Eu vi um amigo próximo que também acabou de se mudar para casa - depois de um ano na China - entrar em pânico e voar de volta para Pequim ... apenas para tentar The Big Return novamente um mês depois.

“Preciso dar um tempo”, comecei a dizer a mim mesma ao folhear os canais de TV e me perguntar para onde foram todos os asiáticos. "Eu tenho que ser paciente."

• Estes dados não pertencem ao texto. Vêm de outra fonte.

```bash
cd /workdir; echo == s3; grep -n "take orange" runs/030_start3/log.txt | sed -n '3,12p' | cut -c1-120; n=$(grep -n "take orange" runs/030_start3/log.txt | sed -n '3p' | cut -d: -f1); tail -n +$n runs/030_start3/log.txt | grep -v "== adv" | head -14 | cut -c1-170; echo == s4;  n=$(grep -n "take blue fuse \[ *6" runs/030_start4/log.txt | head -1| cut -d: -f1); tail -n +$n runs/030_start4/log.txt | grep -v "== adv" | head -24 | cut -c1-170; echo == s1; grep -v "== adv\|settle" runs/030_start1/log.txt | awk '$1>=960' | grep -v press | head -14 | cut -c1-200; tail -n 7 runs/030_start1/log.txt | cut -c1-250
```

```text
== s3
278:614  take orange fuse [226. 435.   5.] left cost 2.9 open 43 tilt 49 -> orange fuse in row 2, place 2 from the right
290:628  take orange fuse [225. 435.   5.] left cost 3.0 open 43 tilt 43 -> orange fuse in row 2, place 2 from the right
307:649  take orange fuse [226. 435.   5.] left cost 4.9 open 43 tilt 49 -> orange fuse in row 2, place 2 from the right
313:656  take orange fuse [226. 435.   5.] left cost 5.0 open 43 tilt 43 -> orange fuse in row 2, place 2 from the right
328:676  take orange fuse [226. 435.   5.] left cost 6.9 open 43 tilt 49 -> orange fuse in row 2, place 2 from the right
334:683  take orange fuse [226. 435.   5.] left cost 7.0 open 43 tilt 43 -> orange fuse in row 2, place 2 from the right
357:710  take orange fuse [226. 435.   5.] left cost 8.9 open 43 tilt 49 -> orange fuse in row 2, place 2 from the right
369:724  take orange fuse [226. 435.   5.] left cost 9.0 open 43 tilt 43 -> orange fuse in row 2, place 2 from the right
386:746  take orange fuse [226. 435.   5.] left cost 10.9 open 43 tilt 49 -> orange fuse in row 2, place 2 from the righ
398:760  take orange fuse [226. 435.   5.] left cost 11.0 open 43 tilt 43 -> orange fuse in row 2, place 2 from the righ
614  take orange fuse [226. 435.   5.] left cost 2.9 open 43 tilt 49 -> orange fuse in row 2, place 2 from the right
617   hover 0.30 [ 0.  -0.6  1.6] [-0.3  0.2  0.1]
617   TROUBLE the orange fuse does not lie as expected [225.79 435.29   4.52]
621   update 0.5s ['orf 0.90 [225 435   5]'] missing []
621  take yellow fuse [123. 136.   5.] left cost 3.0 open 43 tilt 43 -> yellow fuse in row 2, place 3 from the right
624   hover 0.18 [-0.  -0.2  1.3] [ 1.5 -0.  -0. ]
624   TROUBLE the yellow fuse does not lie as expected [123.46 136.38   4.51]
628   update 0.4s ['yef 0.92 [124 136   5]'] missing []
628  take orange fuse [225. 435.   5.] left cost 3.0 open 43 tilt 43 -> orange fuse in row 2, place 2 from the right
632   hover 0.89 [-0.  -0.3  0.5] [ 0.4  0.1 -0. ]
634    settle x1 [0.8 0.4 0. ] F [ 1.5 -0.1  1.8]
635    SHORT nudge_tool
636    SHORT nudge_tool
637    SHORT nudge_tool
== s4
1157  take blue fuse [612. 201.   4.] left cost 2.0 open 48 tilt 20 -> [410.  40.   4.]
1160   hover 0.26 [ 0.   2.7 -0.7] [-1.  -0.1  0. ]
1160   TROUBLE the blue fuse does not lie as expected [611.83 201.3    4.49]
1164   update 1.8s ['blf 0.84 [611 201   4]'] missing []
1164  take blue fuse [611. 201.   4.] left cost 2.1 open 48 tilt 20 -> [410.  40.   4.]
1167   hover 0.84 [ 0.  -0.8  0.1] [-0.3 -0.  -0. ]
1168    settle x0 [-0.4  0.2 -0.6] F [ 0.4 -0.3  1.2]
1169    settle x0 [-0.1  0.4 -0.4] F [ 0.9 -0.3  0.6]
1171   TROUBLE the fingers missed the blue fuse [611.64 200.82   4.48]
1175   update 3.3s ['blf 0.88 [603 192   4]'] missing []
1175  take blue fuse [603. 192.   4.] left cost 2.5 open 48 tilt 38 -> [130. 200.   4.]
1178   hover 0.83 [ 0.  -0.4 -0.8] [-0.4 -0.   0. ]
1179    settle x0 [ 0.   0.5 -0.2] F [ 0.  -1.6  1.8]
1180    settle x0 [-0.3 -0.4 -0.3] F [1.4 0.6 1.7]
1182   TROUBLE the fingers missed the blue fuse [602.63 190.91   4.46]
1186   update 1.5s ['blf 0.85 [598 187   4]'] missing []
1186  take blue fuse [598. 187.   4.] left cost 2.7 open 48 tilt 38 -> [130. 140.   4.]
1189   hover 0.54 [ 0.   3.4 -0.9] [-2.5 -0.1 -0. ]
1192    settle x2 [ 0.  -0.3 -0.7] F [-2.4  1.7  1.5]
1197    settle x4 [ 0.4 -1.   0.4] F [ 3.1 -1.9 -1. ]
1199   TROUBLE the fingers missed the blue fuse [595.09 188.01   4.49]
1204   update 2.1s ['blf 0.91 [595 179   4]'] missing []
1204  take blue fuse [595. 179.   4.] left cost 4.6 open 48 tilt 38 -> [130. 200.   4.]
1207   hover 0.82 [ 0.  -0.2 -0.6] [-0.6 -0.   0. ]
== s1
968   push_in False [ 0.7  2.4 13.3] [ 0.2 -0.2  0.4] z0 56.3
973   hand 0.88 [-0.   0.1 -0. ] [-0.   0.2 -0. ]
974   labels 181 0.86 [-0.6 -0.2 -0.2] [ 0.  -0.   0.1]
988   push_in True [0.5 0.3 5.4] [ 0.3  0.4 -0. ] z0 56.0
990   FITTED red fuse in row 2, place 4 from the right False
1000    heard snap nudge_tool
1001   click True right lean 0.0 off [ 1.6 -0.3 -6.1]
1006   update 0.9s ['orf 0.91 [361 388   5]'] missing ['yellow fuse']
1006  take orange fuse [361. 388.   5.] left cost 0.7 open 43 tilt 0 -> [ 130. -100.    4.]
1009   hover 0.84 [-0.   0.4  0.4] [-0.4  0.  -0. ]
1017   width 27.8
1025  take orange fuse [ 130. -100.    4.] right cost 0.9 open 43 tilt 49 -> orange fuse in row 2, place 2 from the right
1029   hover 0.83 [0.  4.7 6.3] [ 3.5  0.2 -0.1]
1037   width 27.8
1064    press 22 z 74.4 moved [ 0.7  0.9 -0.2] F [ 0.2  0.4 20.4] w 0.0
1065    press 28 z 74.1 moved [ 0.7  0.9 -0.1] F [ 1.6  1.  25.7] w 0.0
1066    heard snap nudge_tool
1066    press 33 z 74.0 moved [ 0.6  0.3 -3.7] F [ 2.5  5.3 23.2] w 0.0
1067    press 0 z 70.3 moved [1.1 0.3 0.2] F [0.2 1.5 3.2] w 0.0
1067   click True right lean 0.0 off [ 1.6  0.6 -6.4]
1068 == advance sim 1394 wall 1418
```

As coisas acontecem quando acontecem

Decidi adotar uma abordagem semelhante para o impasse com a minha pele, dizendo a mim mesmo apenas para dar um tempo, e obedientemente aderindo ao meu regime de loções e poções. Descobri que tinha que tratá-lo com cuidado para ver melhorias. Eu tive que tratar Eu mesmo suavemente.

Dia após dia, meu choque inicial diminuiu. Comecei a me sentir mais calmo e mais centrado. Minha pele também melhorou: a acne começou a desaparecer, as cicatrizes sumiram e o tom da minha pele começou a se uniformizar.

Por fim, parei de evitar ligações e comecei a aceitar convites de amigos. Acostumei-me com os bancos abertos aos sábados. Parei de procurar vendedores ambulantes quando queria um lanche. Parei de carregar papel higiênico em todos os lugares que fosse. Até comecei a dirigir novamente.

Depois de seis meses, eu estava navegando em minha vida americana com a facilidade e o hábito de uma memória muscular de longa data. Reajustar-se à vida em casa não era algo que pudesse ser forçado; Tive que abordá-lo com paciência e consistência. As coisas acontecem quando acontecem, desde que você crie um espaço para elas.

Ainda estou tirando minha vida dia após dia, mas agora não há nada nela que eu esteja tentando escapar.